Diese Herausforderungen treffen umso mehr Unternehmen im regulierten Umfeld. In Zeiten von Niedrigzinsen ist der Druck hoch, Geschäftsmodelle zu überdenken bzw. neue Produkte und Lösungen zu entwickeln und zeitnah auf den Markt zu bringen. Gleichzeitig werden regulatorische Anforderungen an die IT immer höher und bestehende Umgebungen müssen angepasst und verändert werden.
Aber was genau fordert die Bundesanstalt für Finanzdienstleistungsaufsicht (kurz: BaFin) als kontrollierende Finanzmarktaufsichtsbehörde in Deutschland genau?

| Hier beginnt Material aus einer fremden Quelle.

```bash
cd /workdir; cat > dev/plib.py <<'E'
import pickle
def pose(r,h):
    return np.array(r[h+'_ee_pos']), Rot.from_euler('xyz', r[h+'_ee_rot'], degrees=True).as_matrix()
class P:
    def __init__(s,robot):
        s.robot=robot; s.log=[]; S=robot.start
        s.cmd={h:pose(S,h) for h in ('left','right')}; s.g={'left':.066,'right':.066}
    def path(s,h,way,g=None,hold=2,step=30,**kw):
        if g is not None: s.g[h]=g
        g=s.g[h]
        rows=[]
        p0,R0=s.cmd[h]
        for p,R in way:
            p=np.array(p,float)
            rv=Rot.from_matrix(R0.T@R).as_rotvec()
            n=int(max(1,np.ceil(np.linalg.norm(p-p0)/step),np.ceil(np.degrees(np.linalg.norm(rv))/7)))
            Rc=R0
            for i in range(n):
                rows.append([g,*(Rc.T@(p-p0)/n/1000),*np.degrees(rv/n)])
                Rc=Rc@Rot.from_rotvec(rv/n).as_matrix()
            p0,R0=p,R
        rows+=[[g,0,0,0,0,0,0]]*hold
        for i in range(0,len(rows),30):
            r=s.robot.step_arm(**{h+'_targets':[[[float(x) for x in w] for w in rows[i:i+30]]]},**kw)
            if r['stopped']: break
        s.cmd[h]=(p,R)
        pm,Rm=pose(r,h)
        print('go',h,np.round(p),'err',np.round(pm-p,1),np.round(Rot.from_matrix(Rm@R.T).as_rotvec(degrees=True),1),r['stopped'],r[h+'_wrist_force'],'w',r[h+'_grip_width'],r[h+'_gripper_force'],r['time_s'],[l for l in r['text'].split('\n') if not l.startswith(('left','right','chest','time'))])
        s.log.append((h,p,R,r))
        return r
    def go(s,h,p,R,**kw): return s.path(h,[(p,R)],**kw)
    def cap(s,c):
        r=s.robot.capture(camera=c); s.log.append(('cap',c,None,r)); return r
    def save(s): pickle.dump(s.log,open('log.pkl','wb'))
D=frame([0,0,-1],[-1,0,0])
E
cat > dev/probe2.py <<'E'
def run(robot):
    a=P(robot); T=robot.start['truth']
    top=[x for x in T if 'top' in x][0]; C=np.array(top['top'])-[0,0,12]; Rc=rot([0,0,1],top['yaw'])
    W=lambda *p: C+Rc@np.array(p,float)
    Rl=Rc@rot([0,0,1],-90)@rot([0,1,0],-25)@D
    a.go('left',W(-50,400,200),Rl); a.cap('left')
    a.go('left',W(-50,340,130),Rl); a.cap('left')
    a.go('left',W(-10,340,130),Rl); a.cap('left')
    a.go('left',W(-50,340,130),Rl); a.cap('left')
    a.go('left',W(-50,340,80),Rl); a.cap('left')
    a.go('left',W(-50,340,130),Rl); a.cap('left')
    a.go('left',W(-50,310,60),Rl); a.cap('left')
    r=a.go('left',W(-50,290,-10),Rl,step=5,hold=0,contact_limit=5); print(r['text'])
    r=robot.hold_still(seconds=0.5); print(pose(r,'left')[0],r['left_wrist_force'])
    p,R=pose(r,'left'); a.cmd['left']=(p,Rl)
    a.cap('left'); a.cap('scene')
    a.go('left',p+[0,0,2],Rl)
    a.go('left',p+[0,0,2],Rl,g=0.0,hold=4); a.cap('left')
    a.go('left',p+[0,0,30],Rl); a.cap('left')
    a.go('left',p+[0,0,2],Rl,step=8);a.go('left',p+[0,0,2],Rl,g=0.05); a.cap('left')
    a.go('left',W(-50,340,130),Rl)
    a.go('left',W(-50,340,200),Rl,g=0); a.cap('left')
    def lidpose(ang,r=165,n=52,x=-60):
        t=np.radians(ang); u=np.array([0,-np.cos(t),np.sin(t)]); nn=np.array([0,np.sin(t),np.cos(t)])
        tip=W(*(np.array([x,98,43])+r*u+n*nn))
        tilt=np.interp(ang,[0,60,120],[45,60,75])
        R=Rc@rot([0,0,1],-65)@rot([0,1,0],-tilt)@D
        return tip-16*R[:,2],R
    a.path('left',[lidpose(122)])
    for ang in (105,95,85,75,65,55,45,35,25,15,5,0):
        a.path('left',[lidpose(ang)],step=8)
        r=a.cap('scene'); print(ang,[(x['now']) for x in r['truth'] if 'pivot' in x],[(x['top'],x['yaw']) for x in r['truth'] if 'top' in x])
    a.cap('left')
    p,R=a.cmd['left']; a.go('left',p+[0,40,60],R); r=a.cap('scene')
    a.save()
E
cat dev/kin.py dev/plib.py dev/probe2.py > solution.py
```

Die Arbeit der BaFin orientiert sich an Richtlinien wie BAIT oder VAIT
Zunächst ist wichtig zu verstehen, dass sich die BaFin nicht an Normen, sondern an Richtlinien orientiert. Es gibt also keine „Kochrezepte“ für die Umsetzung von Regulatorik. Gesetzliche Grundlage für Banken, Versicherungen und Finanzdienstleister sind das Kreditwesengesetz KWG und das Versicherungsaufsichtsgesetz. Konkretisiert werden die gesetzlichen Rahmenbedingungen in den MaRisk (Verwaltungsanweisungen für die Mindestanforderungen an das Risikomanagement), den von der BaFin herausgegebenen Richtlinien BAIT, VAIT (s.u.) sowie dem Grundschutz-Kompendium des Bundesamts für Sicherheit in der Informationstechnik (kurz: BSI).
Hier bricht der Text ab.